From Black-Scholes to Dodd-Frank: thirty-seven years. From Bitcoin to the GENIUS Act: seventeen years.13 The EU AI Act took effect thirty-three months after the appearance of ChatGPT. China issued generative-AI regulations in eight and a half months.

Thirty-seven years → seventeen years → thirty-three months → eight and a half months.

But the pace of technological change is accelerating alongside it. The Black-Scholes formula appeared in 1973, and the derivatives market took a decade to mature. ChatGPT launched in November 2022, and by early 2023, one hundred million people worldwide were using it. AI models turn over generations on a six-month cycle.

While regulators draft the EU AI Act's detailed guidelines, the AI systems they aim to regulate have already changed three times over.

The absolute duration of the gap has shrunk. But the relative distance between technology and regulation remains as large as ever — or larger.

This is the central tension that Book 4 confronts. During the thirty-seven-year gap in financial regulation, tens of thousands of child factory workers were sacrificed. What is being sacrificed in the AI-era gap? The fact that the harm may not look dramatic enough to trigger a response is precisely what makes it more dangerous.


7. Why We Cannot Wait for Crisis

In Chapter 2, we analyzed the conditions under which the British Factory Acts finally worked. There were three: the formalization of evidence, social learning, and the design of enforcement mechanisms.

Financial regulation followed the same pattern. Brooksley Born's warning (formalization of evidence) came first. LTCM and Enron (attempts at social learning) followed. But before enforcement mechanisms could be designed, the crisis arrived.

Britain endured sixty-four years during which tens of thousands of children suffered.
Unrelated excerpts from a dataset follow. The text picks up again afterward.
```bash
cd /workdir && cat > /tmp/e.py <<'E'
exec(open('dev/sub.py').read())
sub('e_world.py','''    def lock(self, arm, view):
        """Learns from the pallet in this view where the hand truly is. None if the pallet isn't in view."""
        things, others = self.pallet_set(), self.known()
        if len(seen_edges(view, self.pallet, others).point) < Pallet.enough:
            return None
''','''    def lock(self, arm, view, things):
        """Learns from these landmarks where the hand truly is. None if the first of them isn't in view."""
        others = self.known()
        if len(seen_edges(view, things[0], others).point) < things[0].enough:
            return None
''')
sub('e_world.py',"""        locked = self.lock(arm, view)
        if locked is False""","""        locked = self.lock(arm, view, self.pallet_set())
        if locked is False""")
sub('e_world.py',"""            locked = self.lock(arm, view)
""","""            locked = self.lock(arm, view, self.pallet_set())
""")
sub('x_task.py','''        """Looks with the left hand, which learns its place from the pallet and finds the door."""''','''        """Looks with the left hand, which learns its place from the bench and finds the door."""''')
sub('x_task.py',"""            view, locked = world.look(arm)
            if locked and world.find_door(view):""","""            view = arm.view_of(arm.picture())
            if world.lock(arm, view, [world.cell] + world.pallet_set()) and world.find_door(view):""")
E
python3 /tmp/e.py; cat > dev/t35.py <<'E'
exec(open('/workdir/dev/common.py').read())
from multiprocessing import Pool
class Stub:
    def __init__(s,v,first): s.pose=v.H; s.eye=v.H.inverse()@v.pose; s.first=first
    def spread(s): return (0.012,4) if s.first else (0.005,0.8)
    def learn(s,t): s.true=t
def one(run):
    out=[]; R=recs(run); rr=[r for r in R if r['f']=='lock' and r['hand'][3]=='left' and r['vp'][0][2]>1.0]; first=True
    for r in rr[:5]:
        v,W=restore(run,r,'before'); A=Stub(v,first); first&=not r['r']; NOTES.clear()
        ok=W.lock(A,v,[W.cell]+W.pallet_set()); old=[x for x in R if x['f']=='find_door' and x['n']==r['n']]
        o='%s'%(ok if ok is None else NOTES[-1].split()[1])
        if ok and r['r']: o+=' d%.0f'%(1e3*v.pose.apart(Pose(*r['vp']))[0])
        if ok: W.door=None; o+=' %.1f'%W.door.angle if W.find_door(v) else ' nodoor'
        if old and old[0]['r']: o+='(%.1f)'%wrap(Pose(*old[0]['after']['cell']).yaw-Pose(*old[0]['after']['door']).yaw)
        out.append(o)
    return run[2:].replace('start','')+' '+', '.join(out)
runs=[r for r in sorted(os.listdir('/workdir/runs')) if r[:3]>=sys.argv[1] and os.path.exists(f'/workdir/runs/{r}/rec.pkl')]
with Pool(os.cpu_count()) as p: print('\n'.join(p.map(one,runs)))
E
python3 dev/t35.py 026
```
Finance endured a thirty-seven-year gap that ended with a global financial crisis. What is the scale of crisis we must endure in the age of AI?

Algorithms make credit decisions for millions, determine hiring outcomes, intervene in medical diagnoses, and shape democratic elections. When these systems are found to be systematically biased — like Lehman in 2008 — will institutions move then?

By then, decades may already have passed.


In the next two chapters, we examine two experiments unfolding in real time. Chapter 4 takes us to Brussels: the European Union, which produced the world's first comprehensive AI regulation after thirty-five months of negotiation. Chapter 5 takes us to Beijing: China, which issued regulations in eight and a half months. The two experiments expose the tradeoff between speed and legitimacy in its starkest form.

With the lessons of thirty-seven years of financial regulation laid before them, two systems chose different answers. If Greenspan confessed during the financial crisis that "I found a flaw in the model that I perceived is the critical functioning structure that defines how the world works" — a belief he had held for forty years — what flaw will AI-era legislators discover? And will that discovery, once again, come only after crisis? Chapter 4 is the story of people who tried to answer that question first.